Reversed and remanded, with directions.

ORR and JONES, JJ., dissenting.Appeal from Third Division of the Appellate Court, First District, on Appeal from Superior Court, Cook County; Walter T. Stanton, Judge.

Defrees, Buckingham, Jones & Hoffman, Castle, Williams & McCarthy, and Norbert B. Tyrrell, all of Chicago (Don Kenneth Jones, Vincent O'Brien, and John Merrill Baker, all of Chicago, of counsel), for appellant.

John A. Brown, of Chicago (Maclay Hoyne, of Chicago, of counsel), for appellees.

WILSON, Justice.

The plaintiff, the Chicago Title & Trust Company, as successor trustee to the Cody Trust Company, filed a complaint in the superior court of Cook county against the Chief Wash Company (hereinafter designated defendant) and others, to foreclose a bond issue. Defendant answered and also filed a counterclaim seeking the removal of the successor trustee and demages against it on account of an alleged wrongful institution of the foreclosure suit. Subsequently, the First National Bank of Ottawa and others (hereinafter referred to as intervening petitioners), claiming to be the holders of all the unpaid bonds and coupons, conformably to leave granted, filed their joint petition by which they sought the removal of plaintiff as trustee, the appointment by the court of a successor, and an accounting. Plaintiff interposed answers to both the counterclaim of defendant and the intervening petition of the bondholders. The issues raised by the intervening petition and answer were tried before the chancellor, who rendered a decree on June 5, 1936, removing plaintiff as trustee and appointing a successor to whom plaintiff was directed to account and to surrender the trust property. We note that the issues made by the complaint and the counterclaim and the answers thereto were not set for hearing and remain undecided. By a petition filed on June 26, 1936, plaintiff set forth the suggestion of the court that it might resign the trusteeship, expressed its willingness so to do, and accordingly prayed that the decree of removal of June 5 be vacated and that it be permitted to resign as trustee. This petition was denied on July 8, and on July 15 plaintiff filed a second petition which again expressed its willingness to resign the trusteeship, renewed its request to resign, and asked reconsideration of the order of July 8 and the vacation of the decree. The second petition was denied on July 17, 1936. Seeking a reversal of the order of July 17, and also of the decree of June 5, 1936, plaintiff prosecuted an appeal to the Appellate Court for the First District. The appeal resulted in an affirmance. Chicago Title & Trust Co. v. Chief Wash Co., 291 Ill.App. 275, 9 N.E.2d 475. Plaintiff's petition for leave to appeal to this court has been granted and the record is before us for further review.
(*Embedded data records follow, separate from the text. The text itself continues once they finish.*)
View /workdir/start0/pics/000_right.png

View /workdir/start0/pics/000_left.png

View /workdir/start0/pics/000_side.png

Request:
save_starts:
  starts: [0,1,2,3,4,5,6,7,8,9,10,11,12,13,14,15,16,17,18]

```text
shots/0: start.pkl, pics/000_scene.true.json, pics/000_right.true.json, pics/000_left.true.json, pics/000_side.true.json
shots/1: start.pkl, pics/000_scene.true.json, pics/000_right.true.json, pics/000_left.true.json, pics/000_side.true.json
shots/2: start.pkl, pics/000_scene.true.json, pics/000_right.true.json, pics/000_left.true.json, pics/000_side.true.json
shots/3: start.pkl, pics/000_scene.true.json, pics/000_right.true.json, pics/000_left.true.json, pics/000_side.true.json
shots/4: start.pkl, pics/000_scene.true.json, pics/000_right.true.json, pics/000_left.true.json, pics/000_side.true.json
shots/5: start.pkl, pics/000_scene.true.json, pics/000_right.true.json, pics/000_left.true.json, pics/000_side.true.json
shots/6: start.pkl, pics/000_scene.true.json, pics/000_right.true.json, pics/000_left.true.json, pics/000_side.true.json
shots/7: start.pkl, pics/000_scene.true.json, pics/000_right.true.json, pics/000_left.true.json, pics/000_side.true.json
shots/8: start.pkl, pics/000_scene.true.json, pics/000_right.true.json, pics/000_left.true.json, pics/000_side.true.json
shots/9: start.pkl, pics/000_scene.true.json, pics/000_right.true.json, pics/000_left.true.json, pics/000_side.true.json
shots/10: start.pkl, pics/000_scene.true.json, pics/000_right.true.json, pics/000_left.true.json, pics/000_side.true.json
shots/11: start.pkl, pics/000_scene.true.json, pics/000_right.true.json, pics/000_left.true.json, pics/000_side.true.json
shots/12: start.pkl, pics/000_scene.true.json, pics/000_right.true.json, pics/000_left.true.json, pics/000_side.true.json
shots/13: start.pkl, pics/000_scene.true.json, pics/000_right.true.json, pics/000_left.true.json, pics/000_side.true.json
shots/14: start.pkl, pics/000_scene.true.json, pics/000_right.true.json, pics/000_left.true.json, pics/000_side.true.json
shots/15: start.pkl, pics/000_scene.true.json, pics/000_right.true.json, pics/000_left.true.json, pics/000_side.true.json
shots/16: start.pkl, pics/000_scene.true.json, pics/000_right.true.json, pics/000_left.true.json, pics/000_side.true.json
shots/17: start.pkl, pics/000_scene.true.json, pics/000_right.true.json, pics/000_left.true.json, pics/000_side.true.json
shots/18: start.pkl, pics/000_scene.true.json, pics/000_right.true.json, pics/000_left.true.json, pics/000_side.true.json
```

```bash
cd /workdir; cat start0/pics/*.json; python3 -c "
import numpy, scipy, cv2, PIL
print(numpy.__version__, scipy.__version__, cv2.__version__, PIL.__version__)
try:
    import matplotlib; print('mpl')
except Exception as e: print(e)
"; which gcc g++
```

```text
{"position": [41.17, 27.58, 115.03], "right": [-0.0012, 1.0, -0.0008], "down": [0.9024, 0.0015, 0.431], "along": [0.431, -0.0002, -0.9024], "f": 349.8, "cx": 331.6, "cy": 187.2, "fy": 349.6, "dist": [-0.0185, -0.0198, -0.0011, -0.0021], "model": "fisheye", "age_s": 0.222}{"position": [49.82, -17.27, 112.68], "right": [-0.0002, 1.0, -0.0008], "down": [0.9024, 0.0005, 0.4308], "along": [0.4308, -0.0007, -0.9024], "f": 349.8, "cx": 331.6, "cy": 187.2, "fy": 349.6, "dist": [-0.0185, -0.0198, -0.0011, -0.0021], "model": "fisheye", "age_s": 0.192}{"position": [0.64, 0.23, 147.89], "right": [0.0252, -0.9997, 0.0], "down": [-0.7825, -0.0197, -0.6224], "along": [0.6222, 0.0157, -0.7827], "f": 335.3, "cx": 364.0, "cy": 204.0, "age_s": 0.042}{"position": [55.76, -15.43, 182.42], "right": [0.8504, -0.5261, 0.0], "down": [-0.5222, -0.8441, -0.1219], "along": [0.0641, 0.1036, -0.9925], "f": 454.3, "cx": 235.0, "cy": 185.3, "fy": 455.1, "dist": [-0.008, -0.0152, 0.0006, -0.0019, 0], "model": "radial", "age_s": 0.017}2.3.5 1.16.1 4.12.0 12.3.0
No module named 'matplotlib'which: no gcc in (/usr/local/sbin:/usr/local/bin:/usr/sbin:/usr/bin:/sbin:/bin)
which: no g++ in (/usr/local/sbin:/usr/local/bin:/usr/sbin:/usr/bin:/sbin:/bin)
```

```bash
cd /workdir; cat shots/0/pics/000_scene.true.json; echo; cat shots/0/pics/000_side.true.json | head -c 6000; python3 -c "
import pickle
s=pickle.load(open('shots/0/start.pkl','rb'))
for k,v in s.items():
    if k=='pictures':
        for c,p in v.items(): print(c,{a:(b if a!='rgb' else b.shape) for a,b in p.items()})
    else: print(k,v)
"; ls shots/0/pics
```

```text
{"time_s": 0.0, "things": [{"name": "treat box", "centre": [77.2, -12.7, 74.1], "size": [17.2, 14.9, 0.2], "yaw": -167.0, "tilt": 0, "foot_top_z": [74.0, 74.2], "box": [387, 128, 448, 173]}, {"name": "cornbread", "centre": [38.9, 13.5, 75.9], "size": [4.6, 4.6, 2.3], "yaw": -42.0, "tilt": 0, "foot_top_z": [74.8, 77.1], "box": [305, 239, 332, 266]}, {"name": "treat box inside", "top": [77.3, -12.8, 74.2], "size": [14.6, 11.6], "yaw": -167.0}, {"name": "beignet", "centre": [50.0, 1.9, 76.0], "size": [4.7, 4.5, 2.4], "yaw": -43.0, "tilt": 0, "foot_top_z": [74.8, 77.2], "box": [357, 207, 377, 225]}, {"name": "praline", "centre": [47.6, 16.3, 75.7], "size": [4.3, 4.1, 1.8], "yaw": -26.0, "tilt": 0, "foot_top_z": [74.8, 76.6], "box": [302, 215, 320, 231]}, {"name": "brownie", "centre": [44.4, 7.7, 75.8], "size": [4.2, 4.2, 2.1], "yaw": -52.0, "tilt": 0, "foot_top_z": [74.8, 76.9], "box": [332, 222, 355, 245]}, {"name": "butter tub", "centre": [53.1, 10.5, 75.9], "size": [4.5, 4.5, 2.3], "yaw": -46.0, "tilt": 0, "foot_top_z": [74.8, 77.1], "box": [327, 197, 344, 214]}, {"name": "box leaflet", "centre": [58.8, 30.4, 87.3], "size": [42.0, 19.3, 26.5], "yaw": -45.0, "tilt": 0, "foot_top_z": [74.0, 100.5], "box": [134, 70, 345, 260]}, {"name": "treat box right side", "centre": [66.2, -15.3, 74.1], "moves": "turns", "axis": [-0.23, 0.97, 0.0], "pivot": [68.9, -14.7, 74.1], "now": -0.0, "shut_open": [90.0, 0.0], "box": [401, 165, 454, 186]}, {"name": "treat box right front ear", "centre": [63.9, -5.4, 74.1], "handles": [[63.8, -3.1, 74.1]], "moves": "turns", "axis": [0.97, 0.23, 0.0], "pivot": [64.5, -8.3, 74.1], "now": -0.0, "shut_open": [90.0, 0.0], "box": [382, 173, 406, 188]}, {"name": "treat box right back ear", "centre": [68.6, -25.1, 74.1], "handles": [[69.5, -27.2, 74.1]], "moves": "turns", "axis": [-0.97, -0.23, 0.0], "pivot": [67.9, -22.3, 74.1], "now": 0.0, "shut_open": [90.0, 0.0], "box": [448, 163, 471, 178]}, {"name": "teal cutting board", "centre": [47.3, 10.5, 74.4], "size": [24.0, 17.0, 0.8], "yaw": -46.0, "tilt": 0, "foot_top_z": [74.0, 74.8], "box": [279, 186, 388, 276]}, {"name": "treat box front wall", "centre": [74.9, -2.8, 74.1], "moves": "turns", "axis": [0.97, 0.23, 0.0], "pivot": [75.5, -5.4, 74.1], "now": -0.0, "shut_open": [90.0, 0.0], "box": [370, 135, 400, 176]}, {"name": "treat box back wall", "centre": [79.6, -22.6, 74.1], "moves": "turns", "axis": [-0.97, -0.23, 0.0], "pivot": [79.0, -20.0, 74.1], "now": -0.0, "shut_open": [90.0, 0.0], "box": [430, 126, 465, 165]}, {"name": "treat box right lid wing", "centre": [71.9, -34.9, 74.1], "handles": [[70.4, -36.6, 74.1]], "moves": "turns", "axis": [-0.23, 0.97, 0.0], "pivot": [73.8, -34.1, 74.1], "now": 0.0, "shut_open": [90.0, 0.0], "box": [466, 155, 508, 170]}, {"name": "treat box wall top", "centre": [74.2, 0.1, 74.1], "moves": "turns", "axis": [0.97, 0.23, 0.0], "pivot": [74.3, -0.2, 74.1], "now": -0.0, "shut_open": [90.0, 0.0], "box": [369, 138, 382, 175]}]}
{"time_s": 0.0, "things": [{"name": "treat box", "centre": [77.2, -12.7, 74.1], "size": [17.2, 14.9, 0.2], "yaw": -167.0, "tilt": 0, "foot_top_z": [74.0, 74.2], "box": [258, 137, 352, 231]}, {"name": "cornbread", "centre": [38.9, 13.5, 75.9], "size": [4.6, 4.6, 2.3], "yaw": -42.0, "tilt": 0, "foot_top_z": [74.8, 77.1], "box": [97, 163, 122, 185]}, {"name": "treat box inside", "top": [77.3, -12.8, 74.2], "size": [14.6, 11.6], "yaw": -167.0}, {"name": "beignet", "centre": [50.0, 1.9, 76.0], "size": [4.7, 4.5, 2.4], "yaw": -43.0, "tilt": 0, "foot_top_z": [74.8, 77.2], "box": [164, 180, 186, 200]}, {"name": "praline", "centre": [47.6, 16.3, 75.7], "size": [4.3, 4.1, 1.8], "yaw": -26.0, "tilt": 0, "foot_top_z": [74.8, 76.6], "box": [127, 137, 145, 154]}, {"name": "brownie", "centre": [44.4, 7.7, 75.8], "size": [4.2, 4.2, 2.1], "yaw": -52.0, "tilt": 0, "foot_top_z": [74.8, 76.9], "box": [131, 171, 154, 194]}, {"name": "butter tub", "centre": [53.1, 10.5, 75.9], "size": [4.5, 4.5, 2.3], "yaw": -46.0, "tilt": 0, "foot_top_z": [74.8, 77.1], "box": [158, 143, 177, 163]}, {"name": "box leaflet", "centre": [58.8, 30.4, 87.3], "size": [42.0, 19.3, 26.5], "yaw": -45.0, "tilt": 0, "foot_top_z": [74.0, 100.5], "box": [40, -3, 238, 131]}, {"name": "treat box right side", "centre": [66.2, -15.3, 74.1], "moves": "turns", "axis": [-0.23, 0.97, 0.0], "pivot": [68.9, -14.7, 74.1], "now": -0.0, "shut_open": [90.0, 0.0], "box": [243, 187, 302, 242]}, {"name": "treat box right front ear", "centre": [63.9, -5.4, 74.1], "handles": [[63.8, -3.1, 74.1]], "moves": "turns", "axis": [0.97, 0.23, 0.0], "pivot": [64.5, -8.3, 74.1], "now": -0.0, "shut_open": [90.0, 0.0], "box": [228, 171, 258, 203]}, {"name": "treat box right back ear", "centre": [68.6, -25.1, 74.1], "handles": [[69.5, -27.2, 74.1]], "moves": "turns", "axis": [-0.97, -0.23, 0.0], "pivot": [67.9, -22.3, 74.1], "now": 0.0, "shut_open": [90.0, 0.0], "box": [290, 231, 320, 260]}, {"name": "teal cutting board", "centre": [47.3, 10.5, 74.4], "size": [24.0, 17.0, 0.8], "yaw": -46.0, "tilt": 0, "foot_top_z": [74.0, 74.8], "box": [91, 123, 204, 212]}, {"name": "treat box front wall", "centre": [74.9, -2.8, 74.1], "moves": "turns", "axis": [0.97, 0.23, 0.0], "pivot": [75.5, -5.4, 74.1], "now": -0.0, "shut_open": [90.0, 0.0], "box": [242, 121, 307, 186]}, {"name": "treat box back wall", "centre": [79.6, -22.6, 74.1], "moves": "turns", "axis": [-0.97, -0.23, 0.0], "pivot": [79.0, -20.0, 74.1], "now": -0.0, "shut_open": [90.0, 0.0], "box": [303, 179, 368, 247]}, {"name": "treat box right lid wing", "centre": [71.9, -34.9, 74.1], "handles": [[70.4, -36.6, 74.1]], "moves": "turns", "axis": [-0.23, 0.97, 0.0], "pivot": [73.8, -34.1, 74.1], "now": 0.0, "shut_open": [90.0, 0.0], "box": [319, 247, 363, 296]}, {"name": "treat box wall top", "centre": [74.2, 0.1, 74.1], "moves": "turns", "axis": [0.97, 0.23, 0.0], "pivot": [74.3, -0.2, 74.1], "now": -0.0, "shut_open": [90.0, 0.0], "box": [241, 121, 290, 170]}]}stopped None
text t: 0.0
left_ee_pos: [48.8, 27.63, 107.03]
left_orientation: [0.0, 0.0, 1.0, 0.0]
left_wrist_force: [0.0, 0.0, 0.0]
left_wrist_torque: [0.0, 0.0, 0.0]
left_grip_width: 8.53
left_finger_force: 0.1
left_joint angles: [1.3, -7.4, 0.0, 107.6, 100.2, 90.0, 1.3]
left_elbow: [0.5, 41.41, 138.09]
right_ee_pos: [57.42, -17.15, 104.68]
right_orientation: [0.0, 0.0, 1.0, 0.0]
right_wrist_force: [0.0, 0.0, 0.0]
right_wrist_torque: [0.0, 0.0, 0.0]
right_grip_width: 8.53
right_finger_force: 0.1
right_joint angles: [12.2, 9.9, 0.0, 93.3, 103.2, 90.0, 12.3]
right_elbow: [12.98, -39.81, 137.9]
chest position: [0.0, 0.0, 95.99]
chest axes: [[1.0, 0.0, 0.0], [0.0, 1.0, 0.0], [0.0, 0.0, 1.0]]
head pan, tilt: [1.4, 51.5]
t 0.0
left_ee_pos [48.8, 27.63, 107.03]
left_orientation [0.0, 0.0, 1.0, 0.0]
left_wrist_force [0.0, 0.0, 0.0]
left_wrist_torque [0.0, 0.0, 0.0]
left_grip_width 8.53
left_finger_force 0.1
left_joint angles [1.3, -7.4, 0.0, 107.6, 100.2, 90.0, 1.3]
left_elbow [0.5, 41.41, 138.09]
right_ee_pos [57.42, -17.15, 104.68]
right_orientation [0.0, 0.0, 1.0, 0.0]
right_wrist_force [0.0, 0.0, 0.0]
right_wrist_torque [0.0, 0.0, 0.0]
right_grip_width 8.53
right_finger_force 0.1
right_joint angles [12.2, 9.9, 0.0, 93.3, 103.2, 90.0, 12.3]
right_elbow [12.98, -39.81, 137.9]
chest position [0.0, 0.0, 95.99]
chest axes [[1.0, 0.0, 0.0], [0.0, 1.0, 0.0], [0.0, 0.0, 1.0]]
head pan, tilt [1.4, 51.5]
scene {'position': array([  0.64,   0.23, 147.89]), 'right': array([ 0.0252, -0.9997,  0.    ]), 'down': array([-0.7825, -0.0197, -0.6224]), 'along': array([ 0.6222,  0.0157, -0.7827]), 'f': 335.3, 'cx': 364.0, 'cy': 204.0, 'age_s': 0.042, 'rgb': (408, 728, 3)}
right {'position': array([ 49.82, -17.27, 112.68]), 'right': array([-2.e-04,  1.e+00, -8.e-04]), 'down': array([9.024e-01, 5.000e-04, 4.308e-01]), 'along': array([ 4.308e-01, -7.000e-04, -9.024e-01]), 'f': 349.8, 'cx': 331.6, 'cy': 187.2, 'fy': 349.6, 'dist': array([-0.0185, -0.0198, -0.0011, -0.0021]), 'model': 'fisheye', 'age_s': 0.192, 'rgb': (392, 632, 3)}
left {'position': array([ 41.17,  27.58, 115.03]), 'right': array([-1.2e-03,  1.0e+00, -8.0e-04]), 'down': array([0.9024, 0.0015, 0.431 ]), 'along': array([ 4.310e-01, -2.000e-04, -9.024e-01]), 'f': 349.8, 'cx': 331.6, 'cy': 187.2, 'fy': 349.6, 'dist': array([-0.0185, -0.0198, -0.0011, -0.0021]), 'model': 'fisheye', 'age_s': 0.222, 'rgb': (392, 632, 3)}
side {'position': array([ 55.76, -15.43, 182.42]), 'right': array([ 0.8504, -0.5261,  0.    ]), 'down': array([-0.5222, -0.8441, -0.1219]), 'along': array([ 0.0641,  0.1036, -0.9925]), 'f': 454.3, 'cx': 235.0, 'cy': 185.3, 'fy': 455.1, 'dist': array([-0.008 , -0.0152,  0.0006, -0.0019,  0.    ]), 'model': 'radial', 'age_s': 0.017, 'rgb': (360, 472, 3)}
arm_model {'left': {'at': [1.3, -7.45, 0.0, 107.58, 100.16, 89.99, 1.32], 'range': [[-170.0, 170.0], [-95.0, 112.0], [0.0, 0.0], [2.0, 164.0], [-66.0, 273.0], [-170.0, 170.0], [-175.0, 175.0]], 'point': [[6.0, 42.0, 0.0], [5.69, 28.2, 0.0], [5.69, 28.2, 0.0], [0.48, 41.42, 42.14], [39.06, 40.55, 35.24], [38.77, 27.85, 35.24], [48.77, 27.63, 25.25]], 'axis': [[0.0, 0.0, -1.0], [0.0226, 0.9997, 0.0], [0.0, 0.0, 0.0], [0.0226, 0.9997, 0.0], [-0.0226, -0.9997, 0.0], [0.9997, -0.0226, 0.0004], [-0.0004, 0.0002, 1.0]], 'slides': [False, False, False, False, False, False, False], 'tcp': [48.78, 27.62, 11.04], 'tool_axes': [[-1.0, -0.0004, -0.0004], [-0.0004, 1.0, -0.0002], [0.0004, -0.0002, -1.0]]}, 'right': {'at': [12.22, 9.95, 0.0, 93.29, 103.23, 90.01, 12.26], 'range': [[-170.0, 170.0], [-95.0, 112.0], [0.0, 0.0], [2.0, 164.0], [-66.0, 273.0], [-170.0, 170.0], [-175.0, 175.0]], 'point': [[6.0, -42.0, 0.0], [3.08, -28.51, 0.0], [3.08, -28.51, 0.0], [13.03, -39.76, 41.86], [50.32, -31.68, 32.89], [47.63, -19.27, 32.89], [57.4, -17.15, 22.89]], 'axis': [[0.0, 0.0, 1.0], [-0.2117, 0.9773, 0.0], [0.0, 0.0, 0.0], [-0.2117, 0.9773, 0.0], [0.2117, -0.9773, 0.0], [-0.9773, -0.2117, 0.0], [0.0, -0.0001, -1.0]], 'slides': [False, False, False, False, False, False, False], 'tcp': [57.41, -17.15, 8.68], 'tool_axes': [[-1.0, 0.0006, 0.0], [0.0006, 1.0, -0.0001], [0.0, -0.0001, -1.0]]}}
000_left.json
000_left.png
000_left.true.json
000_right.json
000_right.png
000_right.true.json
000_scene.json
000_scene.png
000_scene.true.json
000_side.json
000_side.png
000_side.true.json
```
The bond issue consisting of 150 bonds having an aggregate par value of $65,000, dated June 1, 1928, was secured by a trust deed in the nature of a mortgage upon a parcel of real estate improved by a building used solely by defendant in the operation of its laundry business. Rents, issues, and profits were also pledged to secure the bonds and, in addition, for the benefit of persons making disbursements or incurring costs and expenses under the indenture. The valuable laundry equipment and machinery used in the conduct of defendant's business were not pledged to secure the payment of the bonds. In December, 1933, a receiver was appointed for the original trustee, the Cody Trust Company, and he, in due course, resigned the trusteeship under the trust deed. In February, 1934, defendant, upon a court order, obtained from the receiver of the trust company its list of bondholders, and on February 16, March 22, and April 7, 1934, communicated by letter with the bondholders in an attempt to persuade them to assent to an extension plan. Copies of the plan were enclosed with the letter of April 7. Plaintiff, nominated successor by the trust deed, accepted the trusteeship on or before June 14, 1934. Prior thereto it had been frequently advised of the negotiations in progress relative to the proposed extension. When plaintiff became trustee defaults existed in the payment of the principal maturities due June 1 and December 1, 1933, and June 1, 1934, and of interest installments on the dates specified. The payment of taxes was likewise in arrears. By June 18, 80 per cent. in amount of the outstanding bonds, namely, $45,000 out of $55,900, had been deposited pursuant to defendant's extension plan. On the day last named its attorneys wrote plaintiff formally advising it of the extension proposal, the appointment of the Trust Company of Chicago as depositary and of the consent by owners of 80 per cent. of the bonds outstanding to the plan described in defendant's letter of April 7. Attention of the trustee was particularly directed to a provision of the trust deed to the effect that the trustee was not required to foreclose unless 25 per cent. of the bondholders demanded such action. Defendant's letter continued: ‘It is obvious that no such demand can be made on you, and therefore any foreclosure would be brought on your own initiative, with the attendant risk.’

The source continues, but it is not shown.